Dans le Long Island des années vingt, la fête est bruyante et la boisson abondante. Surtout chez Jay Gatsby. Aventurier au passé obscur, artiste remarquable par sa capacité à se créer un personnage de toute pièce, Gatsby, figure solaire par son rayonnement, lunaire par le mystère qu’il génère, est réputé pour les soirées qu’il donne dans sa somptueuse propriété. L’opulence, de même que la superficialité des conversations et des relations humaines, semblent ne pas y avoir de limites. C’est pourquoi l’illusion ne peut être qu’éphémère.

Parmi les invités de cet hôte étrange se trouve Nick Carraway, observateur lucide qui seul parvient à déceler une certaine grandeur chez Gatsby, incarnation de multiples promesses avortées. Ce roman visuel qui se décline dans des tons d’or, de cuivre et d’azur, s’impose également comme la chronique d’une certaine époque vouée, telle la fête qui porte en elle son lendemain, à n’être magnifique que le temps d’un air de jazz.

 

Mon avis

Vous pouvez vous en douter, si j’ai choisi ce roman pour une première (re)lecture en VO, c’est parce que j’adore cette histoire.

Alors, Gatsby le magnifique, c’est avant tout une ambiance.

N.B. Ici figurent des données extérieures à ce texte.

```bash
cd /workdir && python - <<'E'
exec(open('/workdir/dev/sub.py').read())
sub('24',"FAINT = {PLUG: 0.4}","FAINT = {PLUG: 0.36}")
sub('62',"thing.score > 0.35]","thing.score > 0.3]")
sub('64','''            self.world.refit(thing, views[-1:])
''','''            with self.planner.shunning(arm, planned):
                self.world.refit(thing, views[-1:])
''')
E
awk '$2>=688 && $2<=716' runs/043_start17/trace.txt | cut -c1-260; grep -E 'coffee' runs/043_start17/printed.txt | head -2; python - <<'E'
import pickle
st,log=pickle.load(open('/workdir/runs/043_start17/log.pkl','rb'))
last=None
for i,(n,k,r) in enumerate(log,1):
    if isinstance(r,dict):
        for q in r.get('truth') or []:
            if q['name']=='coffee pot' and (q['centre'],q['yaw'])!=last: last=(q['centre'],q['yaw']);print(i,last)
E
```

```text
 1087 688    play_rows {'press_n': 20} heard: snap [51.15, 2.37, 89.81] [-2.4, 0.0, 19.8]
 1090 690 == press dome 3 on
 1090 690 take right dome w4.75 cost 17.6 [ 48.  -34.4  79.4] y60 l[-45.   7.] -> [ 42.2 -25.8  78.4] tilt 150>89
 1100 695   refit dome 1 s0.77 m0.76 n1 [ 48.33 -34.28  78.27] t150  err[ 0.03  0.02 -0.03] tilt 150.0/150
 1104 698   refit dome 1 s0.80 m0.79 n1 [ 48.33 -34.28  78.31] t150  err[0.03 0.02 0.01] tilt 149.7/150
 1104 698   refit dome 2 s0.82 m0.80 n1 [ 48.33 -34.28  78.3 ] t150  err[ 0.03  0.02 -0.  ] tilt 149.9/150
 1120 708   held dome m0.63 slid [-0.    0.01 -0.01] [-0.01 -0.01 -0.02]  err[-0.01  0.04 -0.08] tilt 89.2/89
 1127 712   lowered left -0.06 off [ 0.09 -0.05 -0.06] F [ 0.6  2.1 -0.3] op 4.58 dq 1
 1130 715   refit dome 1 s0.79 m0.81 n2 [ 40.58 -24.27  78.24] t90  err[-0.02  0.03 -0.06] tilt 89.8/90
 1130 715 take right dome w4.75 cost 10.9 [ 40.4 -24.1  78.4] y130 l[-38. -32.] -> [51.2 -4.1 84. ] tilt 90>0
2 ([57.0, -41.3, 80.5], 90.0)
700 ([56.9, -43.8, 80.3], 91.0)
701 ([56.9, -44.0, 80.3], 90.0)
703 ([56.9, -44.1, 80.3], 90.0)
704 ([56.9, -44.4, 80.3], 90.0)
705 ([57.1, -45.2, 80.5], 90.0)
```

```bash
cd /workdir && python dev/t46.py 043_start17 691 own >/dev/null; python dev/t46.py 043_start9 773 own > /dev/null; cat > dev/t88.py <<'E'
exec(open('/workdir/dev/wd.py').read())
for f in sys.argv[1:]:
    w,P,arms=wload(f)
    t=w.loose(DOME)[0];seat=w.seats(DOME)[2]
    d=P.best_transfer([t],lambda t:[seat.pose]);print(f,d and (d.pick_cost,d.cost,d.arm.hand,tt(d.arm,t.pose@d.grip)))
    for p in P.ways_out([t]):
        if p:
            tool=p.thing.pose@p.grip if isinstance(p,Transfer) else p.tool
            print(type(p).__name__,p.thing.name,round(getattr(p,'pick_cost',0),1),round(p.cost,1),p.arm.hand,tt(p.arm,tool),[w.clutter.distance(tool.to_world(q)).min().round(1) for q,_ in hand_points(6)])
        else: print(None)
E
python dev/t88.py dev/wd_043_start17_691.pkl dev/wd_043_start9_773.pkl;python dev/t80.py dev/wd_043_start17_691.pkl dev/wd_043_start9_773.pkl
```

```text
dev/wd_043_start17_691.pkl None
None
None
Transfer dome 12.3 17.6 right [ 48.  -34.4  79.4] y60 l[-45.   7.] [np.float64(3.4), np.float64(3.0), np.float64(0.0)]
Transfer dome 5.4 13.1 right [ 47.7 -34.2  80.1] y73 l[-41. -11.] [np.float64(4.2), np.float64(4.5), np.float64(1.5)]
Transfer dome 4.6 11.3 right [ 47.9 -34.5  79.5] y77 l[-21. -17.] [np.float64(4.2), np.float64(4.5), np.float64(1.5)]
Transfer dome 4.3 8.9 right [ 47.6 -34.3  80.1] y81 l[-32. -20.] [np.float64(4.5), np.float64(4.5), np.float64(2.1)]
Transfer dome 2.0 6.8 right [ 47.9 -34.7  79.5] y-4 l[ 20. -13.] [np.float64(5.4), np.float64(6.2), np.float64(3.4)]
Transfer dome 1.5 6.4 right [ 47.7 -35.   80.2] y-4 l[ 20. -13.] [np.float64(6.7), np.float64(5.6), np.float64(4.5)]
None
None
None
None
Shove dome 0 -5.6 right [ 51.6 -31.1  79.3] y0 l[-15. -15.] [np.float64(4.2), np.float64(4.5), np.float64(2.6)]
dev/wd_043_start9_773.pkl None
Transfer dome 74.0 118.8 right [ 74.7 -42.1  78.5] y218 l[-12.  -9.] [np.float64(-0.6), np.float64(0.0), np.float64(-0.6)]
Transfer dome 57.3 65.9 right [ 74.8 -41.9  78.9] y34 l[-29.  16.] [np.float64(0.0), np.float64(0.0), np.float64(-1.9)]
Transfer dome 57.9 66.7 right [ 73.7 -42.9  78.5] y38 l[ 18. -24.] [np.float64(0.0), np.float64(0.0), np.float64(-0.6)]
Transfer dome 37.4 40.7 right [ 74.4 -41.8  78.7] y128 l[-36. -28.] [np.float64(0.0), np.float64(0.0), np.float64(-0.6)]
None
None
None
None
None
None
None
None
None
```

Celle de l’Amérique des années 20, avec le jazz qui se déverse dans les pubs, sa jeunesse insouciante qui a l’air de passer son temps à s’amuser. Du moins, c’est en partie ce qui transparaît dans ce roman, car ici Fitzgerald s’attèle à nous dépeindre une certain aspect de la bourgeoisie New Yorkaise.
Ensuite, Gatsby le magnifique c’est un personnage. En l’occurrence Gatsby. Celui-ci n’apparaît qu’après une bonne trentaine de pages, et pourtant il est dans les esprits pratiquement dès le début de l’histoire. Parce que Gatsby il est comme ça : mystérieux. Que ce soit sur son passé ou dans le présent, il s’entoure d’une aura mystérieuse, et l’auteur a parfaitement su retranscrire cet état de fait à travers les mots. Gatsby est un personnage qui intrigue, qui fascine, et jusqu’à la fin de l’histoire on se pose des questions à propos de lui, on se demande qui est-il vraiment.
Et pourtant, on peut se demander si c’est bien lui le vrai héros du roman. Car cette histoire nous est racontée rétrospectivement par Nick Carraway, et ce regard extérieur apporte forcément beaucoup dans la vision que l’on peut avoir de Gatsby, mais aussi de la relation qu’il pouvait y avoir entre les différents personnages.

Gatsby le magnifique est un roman entièrement ancré dans son époque, les années 20, avec ses atouts (une certaine insouciance, les cabarets Jazz, les années folles), mais aussi ses travers (la prohibition, une jeunesse en mal de réussite et de pouvoir, une crise qui se profile à l’horizon…). Et en cela, je pense sincèrement que ce roman mérite d’être lu. Comme une sorte de témoignage de ce début du XXème siècle aux Etats-Unis.